S2 E 24 FFA Program Prepares Student with Technology For Farming
Feb 26th, 2020 by saunderscash
As a part of National FFA Week across the United States we interviewed FFA members and leaders in the state’s agriculture education programs. Kansas is an agriculture state with more than 30% of the economy based on farming and agriculture business. National FAA is a national youth program and in Kansas it includes 110 programs across the state and 10,000 young people
We started the interviews with Kurt Dillon, from the Kansas State Department of Education. Kurt is focused on agriculture education and is also the state advisor for the 110 FFA programs across the state. Joining Kurt, we also talked with Mary Kane, the Kansas FFA Association Executive Secretary and JoAnn Farmer, a teacher at Southwest High School and local advisor for the FFA program. JoAnn teaches agriculture and agribusiness courses. She teaches over 200 students and 145 members in the FFA program.
The Mission of Agricultural Education is to prepare students for successful careers and a lifetime of informed choices in the global agriculture, food, fiber, and natural resources systems.
When asked about what agriculture is, Kurt defined is as “Agriculture is if you wear it, eat it, live in it or grow it is agriculture”.
In this interview we highlighted the use of agriculture technology today in the production of agricultural products. Technology allows producers to grow more products with fewer labor inputs. We also discovered that there is a huge need for people to enter the agriculture fields with many robust opportunities. We also highlighted the future of the industry with the need to make sure young people are prepared to enter the field with the proper work skills with critical and creative thinking skills.
Workforce skills training at the high school level includes classroom education and work-based learning along with the FAA part that includes leadership and entrepreneur skills. One of the challenges in the need for more teachers to teach agriculture and agribusiness training that is needed.
JoAnn Farmer, a teacher at Southwest High school talks about the joy of working with students via the FFA program. At Wichita Southeast High School most of the students are urban based, so the training is more focused on agriculture business. All of her students are encouraged to have an SAE (Supervised Agricultural Experience) in which many students choose to focus on entrepreneurship.
Each student in the agribusiness course spends the first semester developing detailed business plans for their own agriculture-based business and the second semester is used to launch their new ventures.
In the second segment, we talked with Austin Nordyke and Tate Ahlvers, two of the leaders in the student FFA program.

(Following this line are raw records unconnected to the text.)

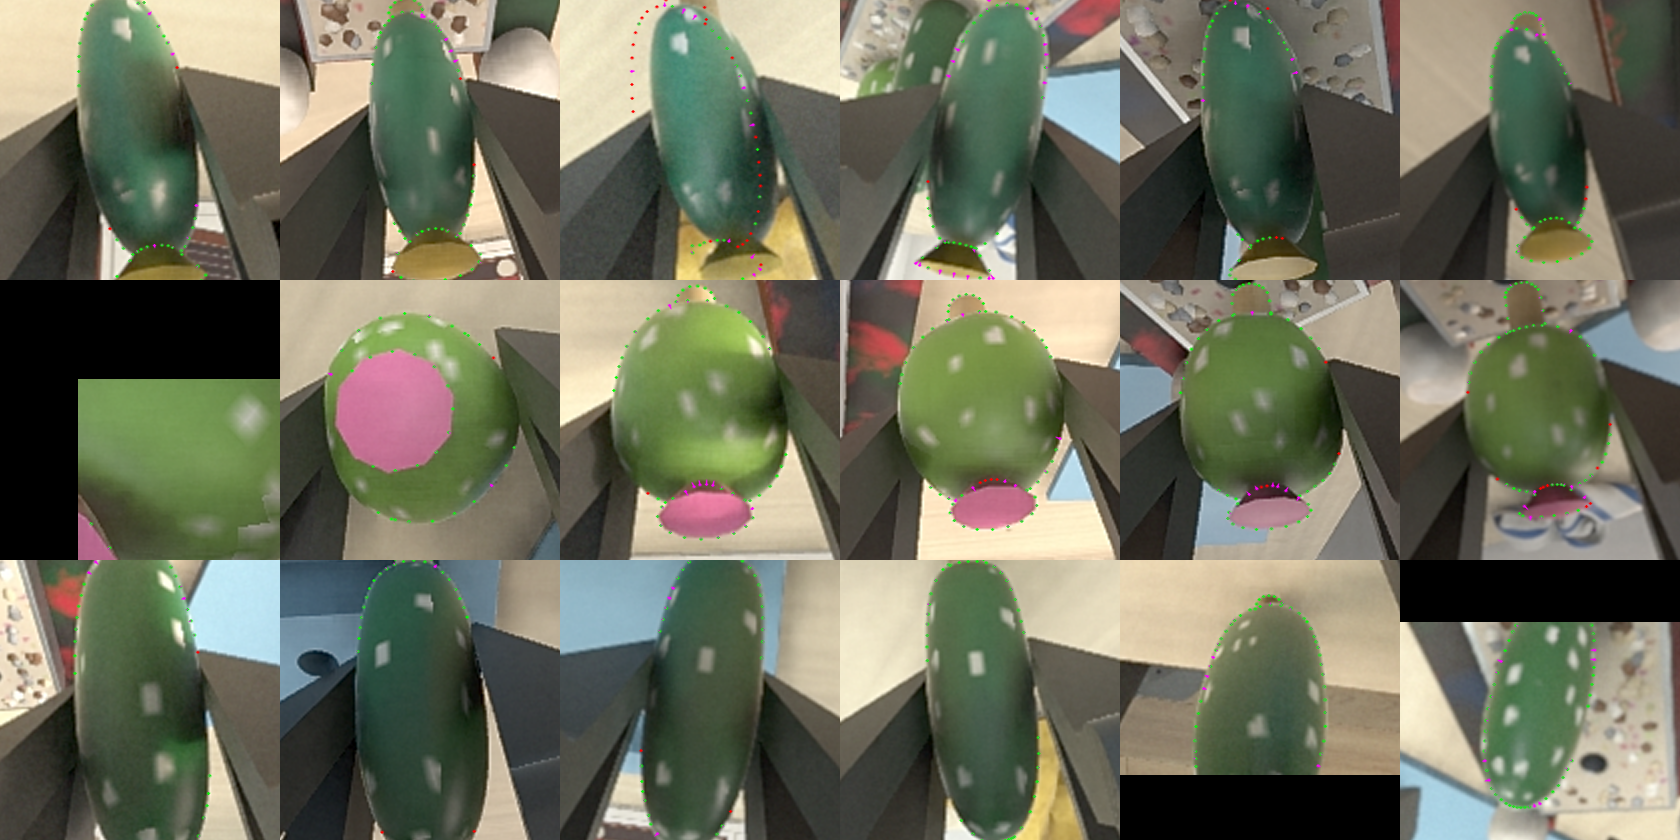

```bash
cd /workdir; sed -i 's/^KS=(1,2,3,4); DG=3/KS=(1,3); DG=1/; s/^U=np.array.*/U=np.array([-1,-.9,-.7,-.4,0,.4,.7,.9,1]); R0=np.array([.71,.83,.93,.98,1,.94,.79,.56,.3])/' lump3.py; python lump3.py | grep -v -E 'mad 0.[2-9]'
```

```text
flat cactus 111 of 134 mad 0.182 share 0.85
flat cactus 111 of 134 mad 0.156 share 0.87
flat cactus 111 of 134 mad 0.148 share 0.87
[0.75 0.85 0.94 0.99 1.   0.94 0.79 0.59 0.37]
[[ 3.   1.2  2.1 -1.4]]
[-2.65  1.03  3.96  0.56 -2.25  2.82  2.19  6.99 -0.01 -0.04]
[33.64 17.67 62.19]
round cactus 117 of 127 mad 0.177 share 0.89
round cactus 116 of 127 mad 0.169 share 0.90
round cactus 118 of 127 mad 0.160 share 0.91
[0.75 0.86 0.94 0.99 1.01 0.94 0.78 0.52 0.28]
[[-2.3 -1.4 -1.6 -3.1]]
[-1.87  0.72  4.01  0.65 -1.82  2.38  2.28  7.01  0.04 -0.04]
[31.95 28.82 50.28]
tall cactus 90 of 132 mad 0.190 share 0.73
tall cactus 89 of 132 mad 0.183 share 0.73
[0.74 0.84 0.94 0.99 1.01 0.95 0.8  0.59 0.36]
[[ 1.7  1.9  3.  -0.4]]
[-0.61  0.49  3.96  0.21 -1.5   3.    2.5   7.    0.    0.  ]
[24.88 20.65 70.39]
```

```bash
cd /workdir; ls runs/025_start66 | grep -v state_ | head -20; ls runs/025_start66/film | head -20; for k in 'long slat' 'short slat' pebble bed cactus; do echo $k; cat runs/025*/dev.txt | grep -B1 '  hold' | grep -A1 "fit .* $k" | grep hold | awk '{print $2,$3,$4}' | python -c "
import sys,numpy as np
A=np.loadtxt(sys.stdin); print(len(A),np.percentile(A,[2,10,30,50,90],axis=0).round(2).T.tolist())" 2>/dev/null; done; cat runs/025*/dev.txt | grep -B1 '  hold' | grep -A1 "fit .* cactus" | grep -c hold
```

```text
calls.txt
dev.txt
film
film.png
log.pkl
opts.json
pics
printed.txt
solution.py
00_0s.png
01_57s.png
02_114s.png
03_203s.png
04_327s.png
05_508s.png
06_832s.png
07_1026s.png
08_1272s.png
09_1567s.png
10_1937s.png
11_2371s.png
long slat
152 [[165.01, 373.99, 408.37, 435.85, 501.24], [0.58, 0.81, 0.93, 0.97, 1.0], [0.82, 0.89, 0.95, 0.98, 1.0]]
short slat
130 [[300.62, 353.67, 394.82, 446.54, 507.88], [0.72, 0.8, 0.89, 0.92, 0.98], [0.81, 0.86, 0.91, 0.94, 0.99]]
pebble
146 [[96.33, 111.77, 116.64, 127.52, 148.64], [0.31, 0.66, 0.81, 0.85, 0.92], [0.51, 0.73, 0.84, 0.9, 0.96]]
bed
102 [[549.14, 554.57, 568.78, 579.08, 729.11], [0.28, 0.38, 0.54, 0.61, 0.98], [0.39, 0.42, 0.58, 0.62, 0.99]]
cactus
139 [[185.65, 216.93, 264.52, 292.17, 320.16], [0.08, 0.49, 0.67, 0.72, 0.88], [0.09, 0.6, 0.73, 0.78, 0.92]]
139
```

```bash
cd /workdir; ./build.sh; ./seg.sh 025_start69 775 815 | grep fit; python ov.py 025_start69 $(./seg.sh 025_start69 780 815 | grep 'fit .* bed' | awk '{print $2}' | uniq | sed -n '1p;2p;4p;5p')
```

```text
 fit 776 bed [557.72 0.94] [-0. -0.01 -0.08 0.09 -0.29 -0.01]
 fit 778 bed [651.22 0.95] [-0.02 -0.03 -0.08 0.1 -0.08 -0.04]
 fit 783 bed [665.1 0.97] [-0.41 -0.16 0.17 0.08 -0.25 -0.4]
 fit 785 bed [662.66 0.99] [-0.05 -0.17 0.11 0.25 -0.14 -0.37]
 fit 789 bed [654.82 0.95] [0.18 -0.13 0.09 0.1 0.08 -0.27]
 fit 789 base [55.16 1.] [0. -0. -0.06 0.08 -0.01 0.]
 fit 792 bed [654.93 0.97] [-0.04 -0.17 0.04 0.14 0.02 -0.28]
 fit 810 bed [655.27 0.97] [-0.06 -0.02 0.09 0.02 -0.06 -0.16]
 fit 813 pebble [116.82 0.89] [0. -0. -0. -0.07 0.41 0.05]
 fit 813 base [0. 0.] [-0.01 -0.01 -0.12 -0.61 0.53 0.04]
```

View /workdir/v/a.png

Tate for example, learned his passion was really farming by being in agriculture courses in high school. Tate also talked about what precision farming is including mapping of fields with drones, and GPS tracking for maintaining fields to increase yield.
Austin started a lawn mowing business as part of his agribusiness courses and completed in both local and national programs for proficiency awards in agribusiness and was the 2017 National FFA Star in Agribusiness award winner. Austin is in his final year of undergrad studying Engineering Technology Management and started an accelerated Master's Degree in Innovation Design, a new program focused on design thinking and human-centered design.
Tate Ahlvers is the 2019 National FFA Proficiency Award Winner in Forage Production and a member of Beloit FFA Chapter in Kansas. He also continues to work on his family farm, working 9,000 acres across four counties. Twelve hundred of those acres are for forage production. On average, the operation produces around 2,000 alfalfa bales and 3,000 straw bales each year. Ahlvers uses a number of management techniques to increase production, including fertilizing all of the ground in the winter off- season, thus maintaining the organic matter in the soil. Ahlvers is current a student at Cloud County Community College studying Precision Agriculture.
Advise from these student leaders include just following your passion and take the risk.